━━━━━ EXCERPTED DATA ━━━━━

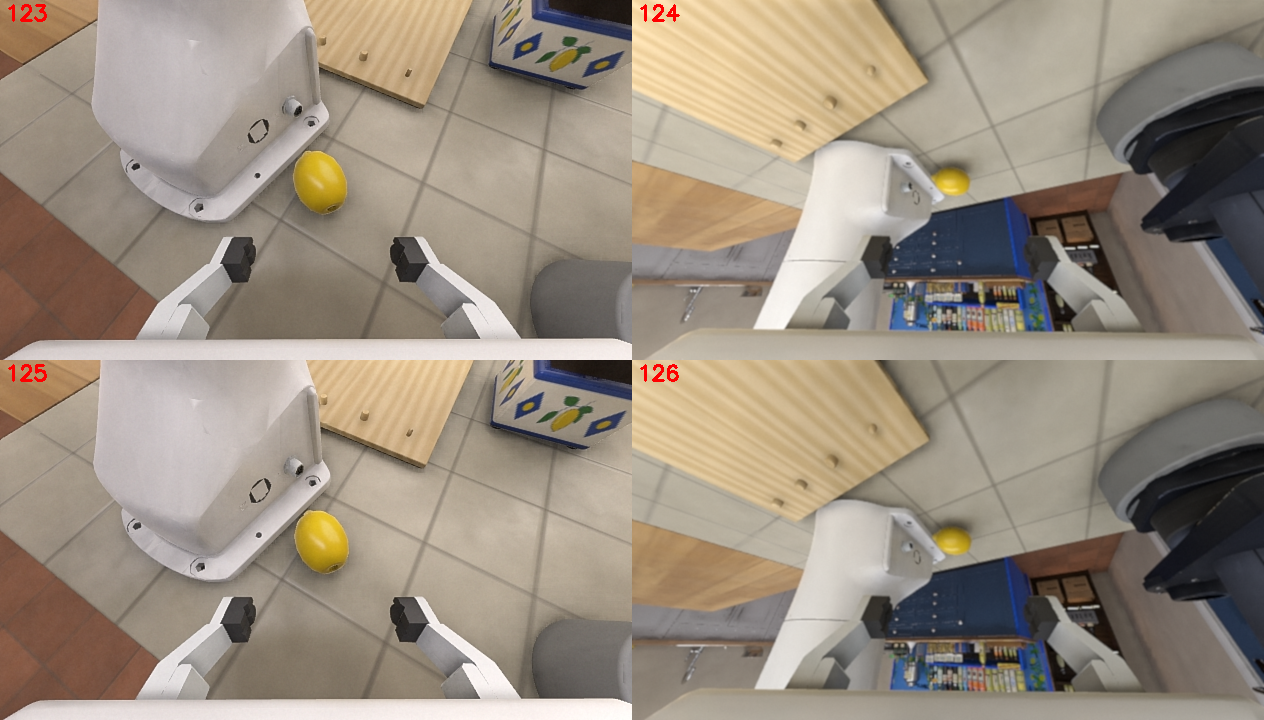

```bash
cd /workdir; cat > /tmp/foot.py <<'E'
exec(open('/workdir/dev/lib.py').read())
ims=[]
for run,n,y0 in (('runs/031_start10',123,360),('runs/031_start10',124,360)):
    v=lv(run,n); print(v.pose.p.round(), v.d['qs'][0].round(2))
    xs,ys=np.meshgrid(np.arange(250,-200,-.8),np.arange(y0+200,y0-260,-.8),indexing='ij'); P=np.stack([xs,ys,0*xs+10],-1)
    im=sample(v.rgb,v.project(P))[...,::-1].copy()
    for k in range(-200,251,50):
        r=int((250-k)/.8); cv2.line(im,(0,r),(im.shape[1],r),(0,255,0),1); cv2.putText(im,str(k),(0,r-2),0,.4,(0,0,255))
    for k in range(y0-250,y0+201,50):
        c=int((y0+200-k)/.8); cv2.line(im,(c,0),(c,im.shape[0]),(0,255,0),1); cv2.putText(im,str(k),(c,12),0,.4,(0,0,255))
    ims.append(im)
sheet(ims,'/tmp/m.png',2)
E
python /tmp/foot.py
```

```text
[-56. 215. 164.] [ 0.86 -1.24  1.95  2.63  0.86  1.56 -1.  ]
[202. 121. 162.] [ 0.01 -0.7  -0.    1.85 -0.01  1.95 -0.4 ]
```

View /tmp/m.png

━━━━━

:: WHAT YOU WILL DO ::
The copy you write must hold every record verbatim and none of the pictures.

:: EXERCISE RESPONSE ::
```bash
cd /workdir; cat > /tmp/foot.py <<'E'
exec(open('/workdir/dev/lib.py').read())
ims=[]
for run,n,y0 in (('runs/031_start10',123,360),('runs/031_start10',124,360)):
    v=lv(run,n); print(v.pose.p.round(), v.d['qs'][0].round(2))
    xs,ys=np.meshgrid(np.arange(250,-200,-.8),np.arange(y0+200,y0-260,-.8),indexing='ij'); P=np.stack([xs,ys,0*xs+10],-1)
    im=sample(v.rgb,v.project(P))[...,::-1].copy()
    for k in range(-200,251,50):
        r=int((250-k)/.8); cv2.line(im,(0,r),(im.shape[1],r),(0,255,0),1); cv2.putText(im,str(k),(0,r-2),0,.4,(0,0,255))
    for k in range(y0-250,y0+201,50):
        c=int((y0+200-k)/.8); cv2.line(im,(c,0),(c,im.shape[0]),(0,255,0),1); cv2.putText(im,str(k),(c,12),0,.4,(0,0,255))
    ims.append(im)
sheet(ims,'/tmp/m.png',2)
E
python /tmp/foot.py
```

```text
[-56. 215. 164.] [ 0.86 -1.24  1.95  2.63  0.86  1.56 -1.  ]
[202. 121. 162.] [ 0.01 -0.7  -0.    1.85 -0.01  1.95 -0.4 ]
```

View /tmp/m.png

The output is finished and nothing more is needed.